Rpb1 (RNAPII) binding
To quantify Rpb1 ChIP-seq signals for each gene, a ratio was calculated of the total number of reads in each ORF before treatment to the total number of reads in each ORF after the indicated times of rapamycin or vehicle treatment, or after 1h in galactose for the strain carrying pGAL1-SFP1-TAP. In the Sfp1-FRB anchor-away experiment measuring Rbp1 ChIP, S. pombe chromatin was used as a “spike-in” control for normalization, as described previously (Bruzzone et al., 2018).
ChEC-seq
ChEC-seq experiments were performed essentially as described (Zentner et al., 2015) with the following modifications. Cells in which MNase was fused at the C-terminus of the endogenous SFP1 gene were used to determine Sfp1 binding. Cells in which MNase was placed under the control of REB1 promoter were used as a control. One sample corresponds to 12 ml of culture at OD600 = 0.7. Cells were washed twice with buffer A (15 mM Tris 7.5, 80 mM KCl, 0.1 mM EGTA, 0.2 mM spermine, 0.5 mM spermidine, 1xRoche EDTA-free mini protease inhibitors, 1 mM PMSF) and resuspended in 200 μl of buffer A with 0.1% digitonin. The cells were incubated for 5 min at 30°C at which point MNase was induced by addition of 5 mM CaCl2 and stopped at the desired timepoint by adding EGTA to a final concentration of 50 mM. DNA was purified using MasterPure Yeast DNA purification Kit (Epicentre) according to the manufacturer’s instruction. Large DNA fragments were removed by a 5-min incubation with 2.5x volume of AMPure beads (Agencourt) after which the supernatant was kept, and MNase-digested DNA was precipitated using isopropanol. Libraries were prepared using NEBNext kit (New England Biolabs) according to the manufacturer’s instructions. Before the PCR amplification of the libraries small DNA fragments were selected by a 5-minute incubation with 0.9x volume of the AMPure beads after which the supernatant was kept and incubated with the same volume of beads as before for another 5 min. After washing the beads with 80% ethanol the DNA was eluted with 0.1x TE and PCR was performed. Adaptor dimers were removed by a 5-min incubation with 0.8x volume of the AMPure beads after which the supernatant was kept and incubated with 0.3x volume of the beads. The beads were then washed twice with 80% ethanol and DNA was eluted using 0.1x TE. The quality of the libraries was verified by running an aliquot on a 2% agarose gel. Libraries were sequenced using a HiSeq 2500 machine in single-end mode. Reads were extended by the read length. To analyze the Sfp1-MNase binding pattern, read ends were considered to be MNase cuts and were mapped to the genome (sacCer3 assembly) using HTSstation (David et al., 2014). For peak analysis MACS software was used through HTSstation, using free-MNase signal as background. Motifs were detected using MEME (Bailey, Boden et al., 2009) with sequences from each identified ChEC signal peak as input.

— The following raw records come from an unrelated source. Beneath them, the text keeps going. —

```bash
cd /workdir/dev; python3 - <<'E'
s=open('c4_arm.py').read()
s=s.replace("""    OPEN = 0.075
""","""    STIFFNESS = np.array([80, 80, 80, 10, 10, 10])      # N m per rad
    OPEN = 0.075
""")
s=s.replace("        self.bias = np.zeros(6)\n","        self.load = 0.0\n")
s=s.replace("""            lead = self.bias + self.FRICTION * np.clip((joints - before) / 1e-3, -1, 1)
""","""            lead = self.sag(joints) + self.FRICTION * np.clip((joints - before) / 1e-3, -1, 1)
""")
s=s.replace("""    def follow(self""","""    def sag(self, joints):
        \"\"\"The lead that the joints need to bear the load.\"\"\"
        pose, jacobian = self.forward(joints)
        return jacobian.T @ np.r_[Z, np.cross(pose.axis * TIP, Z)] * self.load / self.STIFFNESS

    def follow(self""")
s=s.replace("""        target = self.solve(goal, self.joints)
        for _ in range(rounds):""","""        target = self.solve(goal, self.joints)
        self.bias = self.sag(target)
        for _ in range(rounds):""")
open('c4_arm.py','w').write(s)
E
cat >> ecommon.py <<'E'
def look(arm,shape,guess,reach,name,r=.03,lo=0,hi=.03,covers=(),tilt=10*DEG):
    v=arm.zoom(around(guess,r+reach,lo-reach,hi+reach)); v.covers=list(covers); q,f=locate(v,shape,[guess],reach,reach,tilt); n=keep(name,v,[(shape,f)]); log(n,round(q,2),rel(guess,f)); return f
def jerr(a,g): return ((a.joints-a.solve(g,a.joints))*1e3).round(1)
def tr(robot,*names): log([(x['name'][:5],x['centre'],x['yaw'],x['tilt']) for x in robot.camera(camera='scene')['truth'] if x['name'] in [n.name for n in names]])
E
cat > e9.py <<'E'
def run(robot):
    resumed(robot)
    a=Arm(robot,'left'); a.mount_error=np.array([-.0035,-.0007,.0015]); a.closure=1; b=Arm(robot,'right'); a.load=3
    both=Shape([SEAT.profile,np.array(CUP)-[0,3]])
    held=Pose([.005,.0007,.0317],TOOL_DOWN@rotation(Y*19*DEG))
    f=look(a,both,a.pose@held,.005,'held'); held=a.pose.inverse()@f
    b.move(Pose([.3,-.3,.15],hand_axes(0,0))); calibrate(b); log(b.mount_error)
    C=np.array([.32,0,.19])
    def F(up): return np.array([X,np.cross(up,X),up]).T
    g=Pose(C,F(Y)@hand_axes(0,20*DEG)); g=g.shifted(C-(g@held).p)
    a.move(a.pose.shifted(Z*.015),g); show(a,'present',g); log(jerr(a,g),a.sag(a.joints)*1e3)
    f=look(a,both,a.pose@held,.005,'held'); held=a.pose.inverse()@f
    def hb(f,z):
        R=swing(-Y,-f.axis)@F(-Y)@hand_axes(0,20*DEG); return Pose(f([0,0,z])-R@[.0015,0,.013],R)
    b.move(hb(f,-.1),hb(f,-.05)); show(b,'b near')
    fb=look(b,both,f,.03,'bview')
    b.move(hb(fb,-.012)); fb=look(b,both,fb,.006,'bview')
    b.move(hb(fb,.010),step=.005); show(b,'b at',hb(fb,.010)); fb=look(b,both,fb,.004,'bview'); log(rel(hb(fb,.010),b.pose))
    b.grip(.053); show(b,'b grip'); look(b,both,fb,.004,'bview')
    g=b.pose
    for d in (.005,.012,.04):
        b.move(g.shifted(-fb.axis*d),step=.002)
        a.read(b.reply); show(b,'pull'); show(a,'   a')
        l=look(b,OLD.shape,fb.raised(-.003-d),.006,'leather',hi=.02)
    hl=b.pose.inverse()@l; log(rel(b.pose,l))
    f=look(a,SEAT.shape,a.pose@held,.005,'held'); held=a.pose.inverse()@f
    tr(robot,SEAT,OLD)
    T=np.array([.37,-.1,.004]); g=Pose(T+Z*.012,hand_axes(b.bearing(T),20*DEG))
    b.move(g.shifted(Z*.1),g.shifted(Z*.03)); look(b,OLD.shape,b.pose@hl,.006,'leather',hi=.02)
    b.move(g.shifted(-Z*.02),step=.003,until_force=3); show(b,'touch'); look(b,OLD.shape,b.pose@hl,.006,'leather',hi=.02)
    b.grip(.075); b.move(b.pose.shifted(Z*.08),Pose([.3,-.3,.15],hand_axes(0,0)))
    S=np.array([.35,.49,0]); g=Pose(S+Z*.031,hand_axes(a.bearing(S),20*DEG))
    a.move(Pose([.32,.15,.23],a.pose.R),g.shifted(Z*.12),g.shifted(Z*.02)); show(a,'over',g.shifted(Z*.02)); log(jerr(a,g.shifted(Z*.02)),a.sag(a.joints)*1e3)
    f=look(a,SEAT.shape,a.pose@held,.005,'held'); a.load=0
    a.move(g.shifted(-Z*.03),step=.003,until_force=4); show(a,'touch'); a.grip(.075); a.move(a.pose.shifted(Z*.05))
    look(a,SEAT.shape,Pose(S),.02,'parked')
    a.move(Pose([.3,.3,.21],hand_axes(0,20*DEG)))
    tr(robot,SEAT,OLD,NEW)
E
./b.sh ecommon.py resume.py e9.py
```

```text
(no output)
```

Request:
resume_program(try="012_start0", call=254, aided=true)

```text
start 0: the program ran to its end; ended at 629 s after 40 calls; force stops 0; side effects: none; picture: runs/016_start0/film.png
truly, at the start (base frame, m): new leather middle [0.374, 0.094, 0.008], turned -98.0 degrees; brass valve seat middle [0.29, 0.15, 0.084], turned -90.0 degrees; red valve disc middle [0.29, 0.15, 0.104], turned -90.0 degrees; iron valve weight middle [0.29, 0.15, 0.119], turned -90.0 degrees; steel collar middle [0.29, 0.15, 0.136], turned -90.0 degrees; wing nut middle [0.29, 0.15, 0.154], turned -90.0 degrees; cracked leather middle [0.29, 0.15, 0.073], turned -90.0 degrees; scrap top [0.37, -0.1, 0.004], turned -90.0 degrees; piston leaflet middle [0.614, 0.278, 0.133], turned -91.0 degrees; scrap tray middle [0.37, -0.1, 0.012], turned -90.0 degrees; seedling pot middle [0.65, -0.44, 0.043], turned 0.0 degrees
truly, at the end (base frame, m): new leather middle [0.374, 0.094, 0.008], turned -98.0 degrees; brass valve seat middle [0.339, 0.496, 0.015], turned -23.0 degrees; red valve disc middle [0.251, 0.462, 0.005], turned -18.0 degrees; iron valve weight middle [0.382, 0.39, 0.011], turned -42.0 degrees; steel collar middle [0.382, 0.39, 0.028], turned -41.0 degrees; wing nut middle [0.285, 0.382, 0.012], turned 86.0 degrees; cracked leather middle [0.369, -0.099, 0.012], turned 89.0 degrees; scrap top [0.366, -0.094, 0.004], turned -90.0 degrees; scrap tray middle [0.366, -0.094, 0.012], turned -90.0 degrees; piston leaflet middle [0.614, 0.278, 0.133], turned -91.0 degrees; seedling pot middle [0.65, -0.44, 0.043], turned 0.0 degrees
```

Data and software availability
All sequencing and microarray data generated in this study were submitted to the GEO database as SuperSeries GSE118561.
Author contributions
B.A. and S.T. designed the study, together with D.S., and carried out most of the experiments. Y.G. constructed and characterized Sfp1 anchor-away strains, B.A. and S.M. performed all ChEC-seq experiments, and S.K. analysed RNAPII binding on coding regions and the “spike-in” control for RNAPII ChIP-seq following Sfp1 depletion. B.A. and D.S. wrote the manuscript.
Competing interests
The authors declare no competing interests.
Acknowledgements
We thank other members of the Shore laboratory for helpful discussions; Florian Steiner and Robbie Loewith for comments on the manuscript; Uli Laemmli for ChEC reagents and advice on the ChEC method; Mylène Docquier and the Institute of Genetics and Genomics of Geneva (iGE3; http://www.ige3.unige.ch/genomics-platform.php) for high-throughput DNA sequencing; Nicolas Roggli for expert artwork; and Thomas Schalch for the use of his local Galaxy server. B.A. acknowledges support from an EMBO Long-Term Fellowship. D.S. acknowledges support from the Swiss National Fund (grant number 31003A_170153) and the Republic and Canton of Geneva.